「モスラ対ゴジラ」(1964)……空のモスラと陸のゴジラ、初の対決

製作国:日本

監督:本多猪四郎

製作:田中友幸

脚本:関沢新一

撮影:小泉一

美術:北猛夫

音楽:伊福部昭

特技・合成:向山宏

特技・撮影:有川貞昌、富岡素敬

特技・美術:渡辺明

特技監督:円谷英二

出演:宝田明、星由里子、小泉博他


 大型台風の影響で、インファント島からモスラの卵が海へ流出、日本へ漂着する。それをハッピー興行社が買い取り、見世物にすることを画策。小美人の「卵を返して」という声にも耳を貸さない。そんな時、干拓地の地中からゴジラが出現。モスラの卵を目指して進撃する。そこに親モスラが飛来し、戦いの火蓋が切って落とされた!


 「モスラ」の続編として、「ゴジラ」10周年の節目に公開された本作は、前作「キングコング対ゴジラ」に続き、人気怪獣の全面対決を描いている。ただし前作と決定的に異なるのは、着ぐるみ同士の戦いではなく、一方は操演の怪獣であり、陸と空との戦いであることだ。また本作は正義対悪の戦いでもあり、ゴジラを倒すために命をかけて戦う親子モスラの物語でもある。

 前作から守護神のイメージを踏襲しているモスラに対し、ゴジラは完全なヒールであり、破壊をもたらすものとして描かれる。「キンゴジ」とは打って変わって細めのフォルムであるが、モスラを睨めつける時のその悪人面は歴代でも随一のかっこよさ。皮膚のたるみにも生物感が表れている(後半はたるまない)。劇中ではモスラの暴風攻撃に圧倒されてしまうが、地面をのたうち回りながら放射能火炎を吐き散らす様も、悪の魅力にあふれている。

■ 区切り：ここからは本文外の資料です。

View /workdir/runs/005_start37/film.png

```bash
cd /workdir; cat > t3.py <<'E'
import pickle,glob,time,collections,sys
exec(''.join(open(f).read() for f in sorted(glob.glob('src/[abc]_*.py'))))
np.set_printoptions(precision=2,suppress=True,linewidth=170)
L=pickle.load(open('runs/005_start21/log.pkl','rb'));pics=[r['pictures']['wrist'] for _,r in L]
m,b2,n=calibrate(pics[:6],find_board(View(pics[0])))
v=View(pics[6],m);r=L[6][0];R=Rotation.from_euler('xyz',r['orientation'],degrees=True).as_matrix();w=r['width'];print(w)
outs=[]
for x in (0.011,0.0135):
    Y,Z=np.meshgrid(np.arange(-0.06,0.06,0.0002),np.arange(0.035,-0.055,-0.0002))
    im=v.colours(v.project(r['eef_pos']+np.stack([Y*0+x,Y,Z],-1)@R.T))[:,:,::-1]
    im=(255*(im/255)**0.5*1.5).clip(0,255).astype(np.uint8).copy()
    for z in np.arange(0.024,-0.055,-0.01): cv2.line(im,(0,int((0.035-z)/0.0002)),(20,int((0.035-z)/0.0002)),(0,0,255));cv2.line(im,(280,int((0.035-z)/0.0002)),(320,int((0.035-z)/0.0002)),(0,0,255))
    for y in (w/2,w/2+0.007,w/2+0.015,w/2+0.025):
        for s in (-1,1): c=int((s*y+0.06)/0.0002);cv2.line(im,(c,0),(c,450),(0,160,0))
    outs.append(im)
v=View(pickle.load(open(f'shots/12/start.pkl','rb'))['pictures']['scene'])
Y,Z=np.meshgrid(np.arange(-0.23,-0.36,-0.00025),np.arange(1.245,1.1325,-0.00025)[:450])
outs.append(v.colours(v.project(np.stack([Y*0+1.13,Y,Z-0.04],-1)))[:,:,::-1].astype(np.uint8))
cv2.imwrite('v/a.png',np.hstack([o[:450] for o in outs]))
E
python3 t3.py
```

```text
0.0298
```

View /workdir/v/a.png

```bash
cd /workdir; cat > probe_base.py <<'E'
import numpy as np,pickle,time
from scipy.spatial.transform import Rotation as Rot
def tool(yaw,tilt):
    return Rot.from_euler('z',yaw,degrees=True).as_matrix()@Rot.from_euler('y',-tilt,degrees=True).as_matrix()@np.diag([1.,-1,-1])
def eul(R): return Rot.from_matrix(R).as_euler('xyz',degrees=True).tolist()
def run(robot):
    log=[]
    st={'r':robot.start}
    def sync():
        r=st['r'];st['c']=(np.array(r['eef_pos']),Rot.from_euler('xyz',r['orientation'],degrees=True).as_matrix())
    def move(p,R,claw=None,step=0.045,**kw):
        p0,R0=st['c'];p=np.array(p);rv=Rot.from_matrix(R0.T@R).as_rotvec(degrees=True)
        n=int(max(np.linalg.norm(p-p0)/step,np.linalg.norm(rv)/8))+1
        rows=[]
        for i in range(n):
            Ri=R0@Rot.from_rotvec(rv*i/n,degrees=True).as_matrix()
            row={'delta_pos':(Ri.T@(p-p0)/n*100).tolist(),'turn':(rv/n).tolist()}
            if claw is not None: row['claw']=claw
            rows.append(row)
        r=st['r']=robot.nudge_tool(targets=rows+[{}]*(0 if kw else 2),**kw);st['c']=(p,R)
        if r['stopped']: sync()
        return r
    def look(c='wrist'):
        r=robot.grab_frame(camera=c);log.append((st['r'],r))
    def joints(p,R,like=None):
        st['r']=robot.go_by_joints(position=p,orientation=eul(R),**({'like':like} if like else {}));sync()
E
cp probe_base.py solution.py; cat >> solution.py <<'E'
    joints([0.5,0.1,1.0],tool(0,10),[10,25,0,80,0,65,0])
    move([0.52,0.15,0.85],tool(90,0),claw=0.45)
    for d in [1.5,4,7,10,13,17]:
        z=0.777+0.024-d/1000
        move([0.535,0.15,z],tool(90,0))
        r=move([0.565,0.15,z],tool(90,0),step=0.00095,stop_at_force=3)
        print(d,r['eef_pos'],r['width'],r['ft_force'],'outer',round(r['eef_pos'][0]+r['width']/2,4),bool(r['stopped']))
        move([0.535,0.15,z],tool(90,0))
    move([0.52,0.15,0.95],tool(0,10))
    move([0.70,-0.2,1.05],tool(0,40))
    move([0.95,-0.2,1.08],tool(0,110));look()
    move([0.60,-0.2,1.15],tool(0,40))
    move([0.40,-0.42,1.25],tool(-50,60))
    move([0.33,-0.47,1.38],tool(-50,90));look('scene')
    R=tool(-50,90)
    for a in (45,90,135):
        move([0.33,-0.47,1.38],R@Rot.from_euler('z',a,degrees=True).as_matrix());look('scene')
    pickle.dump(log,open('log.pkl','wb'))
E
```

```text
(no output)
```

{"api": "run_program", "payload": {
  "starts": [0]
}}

ちなみに本作のゴジラは通称「モスゴジ」と呼ばれ、ファンからの人気も篤い。


 一方で善玉たるモスラも新規造形で、目つきが前回よりも柔らかくなっている。卵を守ろうとする母性的な情緒も見受けられる。また前回では軍の攻撃をものともしなかったモスラであるが、今回はゴジラに倒されてしまう。その後、卵から幼虫が孵り、ゴジラとの戦いを繰り広げる。幼虫から成虫になった前作に対し、今回は成虫から幼虫。モスラの登場は二度目だが、その表現は前回とがらりと変えてきているのが見て取れるだろう。そして圧倒的な生命力と破壊力を持つゴジラと、儚く散りながらも生命の再生を繰り返すモスラ。この対比構造も面白く、同じく怪獣対決作品であった「キングコング対ゴジラ」とも全く違った印象の作品となっている。


 また「キングコング対ゴジラ」はかなりコメディに寄った娯楽作で、戦闘シーンもレスリングの如しであったが、本作では円谷英二はリアルな戦いを目指して演出したという。本作から怪獣らしい戦いの演出が確立されてきた感があり、ゴジラシリーズの中でも本作がひとつのターニングポイントと言っても過言ではあるまい。なお、ゴジラとモスラはこれ以降何度も戦うことになるが、円谷英二が演出を手がけているのは本作限りである。